Mobile adaptive intervention to reduce negative consequences associated with simultaneous alcohol and marijuana use in young adults in primary care

$2.35M USD

Funder NATIONAL INSTITUTE ON DRUG ABUSE
Recipient Organization Kaiser Foundation Research Institute
Country United States
Start Date Aug 15, 2022
End Date Jun 30, 2025
Duration 1,050 days
Number of Grantees 1
Roles Principal Investigator
Data Source NIH (US)
Grant ID 10879164
Grant Description

Project Summary Up to one-third of young adults report use of marijuana or alcohol in the past month, with 8% reporting daily marijuana use and 32% engaging in heavy episodic drinking. Marijuana and alcohol use peak during emerging adulthood and can still have an impact on the developing brain. Both substances are associated with lower

academic achievement, negative health effects, addiction, and driving impairment and injury. Simultaneous alcohol and marijuana (SAM) use, defined as use of both substances at the same time or in close proximation of each other with overlapping effects, is common among young adults. Past research has shown that SAM

use occurs in almost one-fourth of young adults and can lead to more negative consequences than use of either substance alone. Though brief interventions have been developed for alcohol and marijuana use independently, many are targeted to college populations. Young adults in the community who are at risk for

developing substance use disorders (SUDs) often have more limited options. Targeting protective behavioral strategies (PBS), such as setting limits on the frequency of SAM use, may help reduce negative consequences and prevent development of SUD. No current intervention addresses SAM use and few leverage new

technological methods (e.g., smartphones) or strategies (e.g., PBS) to engage young adults.
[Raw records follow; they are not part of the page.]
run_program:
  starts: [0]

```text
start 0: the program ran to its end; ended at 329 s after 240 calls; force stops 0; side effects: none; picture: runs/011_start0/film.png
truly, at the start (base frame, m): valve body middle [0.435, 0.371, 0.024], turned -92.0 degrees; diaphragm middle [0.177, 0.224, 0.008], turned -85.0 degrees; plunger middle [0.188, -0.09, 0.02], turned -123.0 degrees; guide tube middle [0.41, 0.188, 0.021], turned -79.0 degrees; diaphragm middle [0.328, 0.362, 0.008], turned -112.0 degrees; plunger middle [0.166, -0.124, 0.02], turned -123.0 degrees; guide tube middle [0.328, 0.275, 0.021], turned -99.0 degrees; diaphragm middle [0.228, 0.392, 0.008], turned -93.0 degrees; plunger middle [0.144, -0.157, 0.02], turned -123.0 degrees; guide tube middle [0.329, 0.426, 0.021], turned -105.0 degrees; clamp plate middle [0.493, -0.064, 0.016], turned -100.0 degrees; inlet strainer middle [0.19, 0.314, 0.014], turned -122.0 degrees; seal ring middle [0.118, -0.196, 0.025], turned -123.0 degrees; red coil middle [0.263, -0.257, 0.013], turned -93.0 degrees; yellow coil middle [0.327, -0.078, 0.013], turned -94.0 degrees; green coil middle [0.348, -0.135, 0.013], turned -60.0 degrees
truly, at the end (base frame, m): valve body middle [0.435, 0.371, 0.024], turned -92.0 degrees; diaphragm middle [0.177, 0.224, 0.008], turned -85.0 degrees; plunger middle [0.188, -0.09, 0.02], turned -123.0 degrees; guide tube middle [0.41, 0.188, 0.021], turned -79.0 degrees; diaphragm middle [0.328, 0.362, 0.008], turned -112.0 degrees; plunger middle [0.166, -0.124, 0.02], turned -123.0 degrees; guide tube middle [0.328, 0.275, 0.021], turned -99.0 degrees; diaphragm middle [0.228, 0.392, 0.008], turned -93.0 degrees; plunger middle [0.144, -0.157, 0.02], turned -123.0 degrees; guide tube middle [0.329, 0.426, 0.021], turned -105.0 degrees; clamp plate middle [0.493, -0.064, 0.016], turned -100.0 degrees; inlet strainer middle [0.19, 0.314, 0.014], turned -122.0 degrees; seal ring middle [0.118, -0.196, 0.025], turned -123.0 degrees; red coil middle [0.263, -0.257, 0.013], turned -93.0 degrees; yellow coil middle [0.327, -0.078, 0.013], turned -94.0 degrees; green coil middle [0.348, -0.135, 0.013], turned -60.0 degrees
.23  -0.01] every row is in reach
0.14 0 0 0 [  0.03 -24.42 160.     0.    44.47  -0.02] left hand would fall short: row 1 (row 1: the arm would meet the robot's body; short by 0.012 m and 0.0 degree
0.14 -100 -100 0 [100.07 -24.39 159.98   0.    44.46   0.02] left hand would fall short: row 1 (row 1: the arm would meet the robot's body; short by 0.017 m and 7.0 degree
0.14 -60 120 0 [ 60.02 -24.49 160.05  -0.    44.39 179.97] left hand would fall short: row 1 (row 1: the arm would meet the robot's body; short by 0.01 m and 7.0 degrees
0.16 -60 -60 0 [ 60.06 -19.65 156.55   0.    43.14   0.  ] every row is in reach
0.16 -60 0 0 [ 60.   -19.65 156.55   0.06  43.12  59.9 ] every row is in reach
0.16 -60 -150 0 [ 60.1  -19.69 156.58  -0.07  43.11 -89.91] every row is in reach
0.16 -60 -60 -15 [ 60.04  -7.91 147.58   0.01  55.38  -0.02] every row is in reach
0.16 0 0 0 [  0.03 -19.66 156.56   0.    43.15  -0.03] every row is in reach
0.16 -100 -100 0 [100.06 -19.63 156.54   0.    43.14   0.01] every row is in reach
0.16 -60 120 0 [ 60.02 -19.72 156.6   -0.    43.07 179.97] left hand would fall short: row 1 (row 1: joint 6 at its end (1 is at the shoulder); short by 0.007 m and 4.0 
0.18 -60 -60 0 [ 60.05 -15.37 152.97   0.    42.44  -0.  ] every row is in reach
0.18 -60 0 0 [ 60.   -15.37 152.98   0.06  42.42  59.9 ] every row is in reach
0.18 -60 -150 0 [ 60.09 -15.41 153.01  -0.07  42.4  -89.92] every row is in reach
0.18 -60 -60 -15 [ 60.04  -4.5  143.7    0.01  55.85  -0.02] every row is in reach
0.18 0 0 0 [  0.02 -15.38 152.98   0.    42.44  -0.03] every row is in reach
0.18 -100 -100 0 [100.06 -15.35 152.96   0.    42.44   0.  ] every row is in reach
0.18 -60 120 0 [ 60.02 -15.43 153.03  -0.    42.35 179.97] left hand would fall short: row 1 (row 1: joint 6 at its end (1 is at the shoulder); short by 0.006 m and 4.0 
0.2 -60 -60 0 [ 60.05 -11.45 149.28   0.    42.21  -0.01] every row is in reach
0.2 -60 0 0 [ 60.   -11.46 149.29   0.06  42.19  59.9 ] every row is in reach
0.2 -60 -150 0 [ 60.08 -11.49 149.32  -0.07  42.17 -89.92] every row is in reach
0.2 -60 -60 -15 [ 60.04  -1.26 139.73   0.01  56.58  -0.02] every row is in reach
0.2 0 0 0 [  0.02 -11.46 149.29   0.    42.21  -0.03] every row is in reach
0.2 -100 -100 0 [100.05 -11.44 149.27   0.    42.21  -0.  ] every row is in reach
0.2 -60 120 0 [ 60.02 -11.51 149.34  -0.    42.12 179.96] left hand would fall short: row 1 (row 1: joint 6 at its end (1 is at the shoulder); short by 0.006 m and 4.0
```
Ecological momentary interventions (EMIs) and just-in-time adaptive interventions (JITAIs) offer opportunity for interventions on SAM use by delivering intervention components in real-time, in a person's natural

environment, using mobile devices. Technological advances afford increased adaptability to support an individual as his/her context changes, when the individual is receptive and in need of assistance. The goal of this treatment development project is to develop an adaptive EMI (a-EMI) that is grounded in self-regulation

and social cognitive theories. To determine the most efficacious intervention strategies, we will utilize the Multiphase Optimization Strategy (MOST) framework. Historically, most interventions are built initially as a package of strategies, from which it is difficult to determine the most effective components. As an alternative,

the MOST framework allows for successive testing of intervention components to identify the best combination. Following pilot testing, we will assess the feasibility and efficacy of intervention components on two outcomes (negative consequences and PBS) using a fractional factorial experimental design, with post-assessment and

one- and three-month follow-ups. 136 diverse young adults recruited from primary care clinics who report current SAM use will be randomly assigned to one of eight groups, representing experimental conditions that include or do not include intervention strategies focused on craving reduction and PBS. As a result of this

process, individual and/or combined components that lead to improved outcomes will be retained in a subsequent randomized controlled trial, while ineffective components will be eliminated.